Study of sampling theorem, effect of undersampling 
Introduction
About the Experiment
This experiment enables a student to learn
-How to view the real life analog signal with an oscilloscope. -How to set the amplitude, frequency and phase of the signal source. -How to set the sampling frequency of the source such that the signal is exactly reconstructed from its samples. The principal objective of this experiment is to understand the principle of sampling of continuous time analog signal.
Theory
The real life signals that we encounter in our day to day basis are mostly analog signals. These signals are defined continuously in time and have infinite range of amplitude values. In order to process these signals to obtain meaningful information, they need to be converted to a format which is easily handled by computing resources like microprocessors, computers etc... The first step in this process is to convert the real-time signal into discrete-time signals. Discrete-time signals are defined only at a particular set of time instances. They can thus be represented as sequence of numbers with continuous range of values.
The process of converting an analog signal (denoted as x(t)) to a digital signal (denoted as x(n)) is called the analog-to-digital conversion (referred to as digitization), usually performed by an analog-to-digital converter (ADC). Here t is the continuous time variable and n is the sequence order. In many applications after the processing of the digital signal is performed, x(n) needs to be converted back to analog signal x(t) before it is applied to appropriate analog device. This reverse process is called digital-to-analog conversion and is typically performed using a digital-to-analog converter (DAC).
The typical block diagram of an ADC is shown in Fig. 1 below.

The process of digitization consists of first sampling (digitization in time) and quantization (digitization in amplitude). In this experiment we will study and understand the principle of sampling, while the principle of quantization will be studied in the next experiment. The sampling process depicts an analog signal as a sequence of values. The basic sampling function can be carried out with an ideal 'sample-and-hold' circuit which maintains the sampled signal until next sample is taken. An ideal sampler can be considered as a switch that periodically opens and closes every T seconds. The sampling frequency (fs in Hertz) is thus defined as
$$f_s=\frac{1}{T}....(1)$$
The sampled discrete time signal x(nT) , n=0,1,2,.... of the original continuous time signal x(t) is shown in Fig. 2 below.

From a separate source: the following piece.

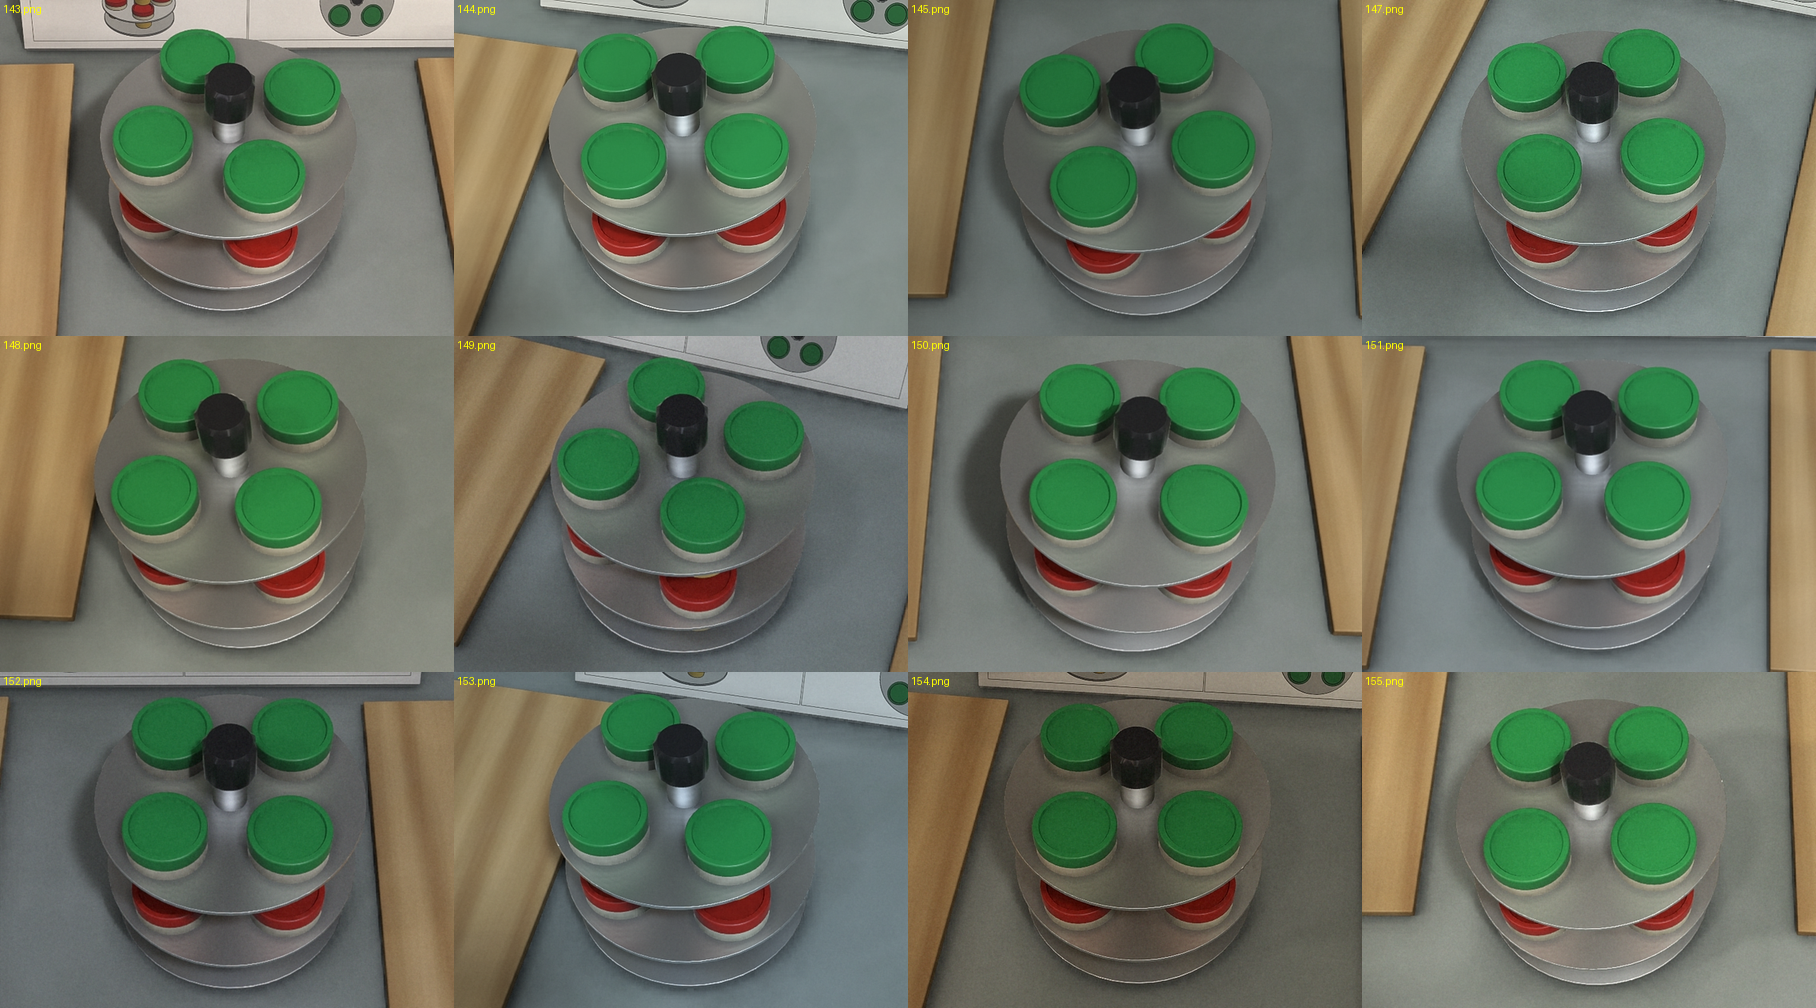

In order to represent an analog signal x(t) by a discrete-time signal x(nT) accurately, so that the analog signal can be exactly reconstructed back from the discrete-time signal, the sampling frequency fs must be at least twice the maximum frequency component (fM) of the original analog signal. Thus we have,
fs≥2fm....(2)
The minimum sampling rate is called the Nyquist rate and the above Sampling Theorem is called the Shannon's Sampling Theorem. When an analog signal is sampled at fs , frequency components higher than fs/2 fold back into the frequency range [0, fs/2]. This folded frequency components overlap with the original frequency components in the same range and leads to an undesired effect known as aliasing. In this case, the original analog signal cannot be recovered from the sample data.
Consider an analog signal of frequency 1Hz as shown in Fig. 3(a) below. The sampling frequency is 4Hz. The sampled signal is shown in Fig. 3(b), Note that an exact reconstruction of the missing samples is obtained so long as the Shannon's Sampling Theorem is satisfied.

Now let's consider, the analog signal of frequency 5Hz as shown in Fig. 4(a) below. The sampling frequency is same as above, i.e. 4Hz. The sampled signal is shown in Fig. 4(b), Note that the reconstruction of the original analog signal is not possible since the sampling frequency does not satisfy Shannon's Sampling Theorem. In this case the reconstructed signal has a frequency of 1Hz. The signal of 5Hz is folded back as 1Hz, into the range determined by the sampling frequency leading to the problem of aliasing.